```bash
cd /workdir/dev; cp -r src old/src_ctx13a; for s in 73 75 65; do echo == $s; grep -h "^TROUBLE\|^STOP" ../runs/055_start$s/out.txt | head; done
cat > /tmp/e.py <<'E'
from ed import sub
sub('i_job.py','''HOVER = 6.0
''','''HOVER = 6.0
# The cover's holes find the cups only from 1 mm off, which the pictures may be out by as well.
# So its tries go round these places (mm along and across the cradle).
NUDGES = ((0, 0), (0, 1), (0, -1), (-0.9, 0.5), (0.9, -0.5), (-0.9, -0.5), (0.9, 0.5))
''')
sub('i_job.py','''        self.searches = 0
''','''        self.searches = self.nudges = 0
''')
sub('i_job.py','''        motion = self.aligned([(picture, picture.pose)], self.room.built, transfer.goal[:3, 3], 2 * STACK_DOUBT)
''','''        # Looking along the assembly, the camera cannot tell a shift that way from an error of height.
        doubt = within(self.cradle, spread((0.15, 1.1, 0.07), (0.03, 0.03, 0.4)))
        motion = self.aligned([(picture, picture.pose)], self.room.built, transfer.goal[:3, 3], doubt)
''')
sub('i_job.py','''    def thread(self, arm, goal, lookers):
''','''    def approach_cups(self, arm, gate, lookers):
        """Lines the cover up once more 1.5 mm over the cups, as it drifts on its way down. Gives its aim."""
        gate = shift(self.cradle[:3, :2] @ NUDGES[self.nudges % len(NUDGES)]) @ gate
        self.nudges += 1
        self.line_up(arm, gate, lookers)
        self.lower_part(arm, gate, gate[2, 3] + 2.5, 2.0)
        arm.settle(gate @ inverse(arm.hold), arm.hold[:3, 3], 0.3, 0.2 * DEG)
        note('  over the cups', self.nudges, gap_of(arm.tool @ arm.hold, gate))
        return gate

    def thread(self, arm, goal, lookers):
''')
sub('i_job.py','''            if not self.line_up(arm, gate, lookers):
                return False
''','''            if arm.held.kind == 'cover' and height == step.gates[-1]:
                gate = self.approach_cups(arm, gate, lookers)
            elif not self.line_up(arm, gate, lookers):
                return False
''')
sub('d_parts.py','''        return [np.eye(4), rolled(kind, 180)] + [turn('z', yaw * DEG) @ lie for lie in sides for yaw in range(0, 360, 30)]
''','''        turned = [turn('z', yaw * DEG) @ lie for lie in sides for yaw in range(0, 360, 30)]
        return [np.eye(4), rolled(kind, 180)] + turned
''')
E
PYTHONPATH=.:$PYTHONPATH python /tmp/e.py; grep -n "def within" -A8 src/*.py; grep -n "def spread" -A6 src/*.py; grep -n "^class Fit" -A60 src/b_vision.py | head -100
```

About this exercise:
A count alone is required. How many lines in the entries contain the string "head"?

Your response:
2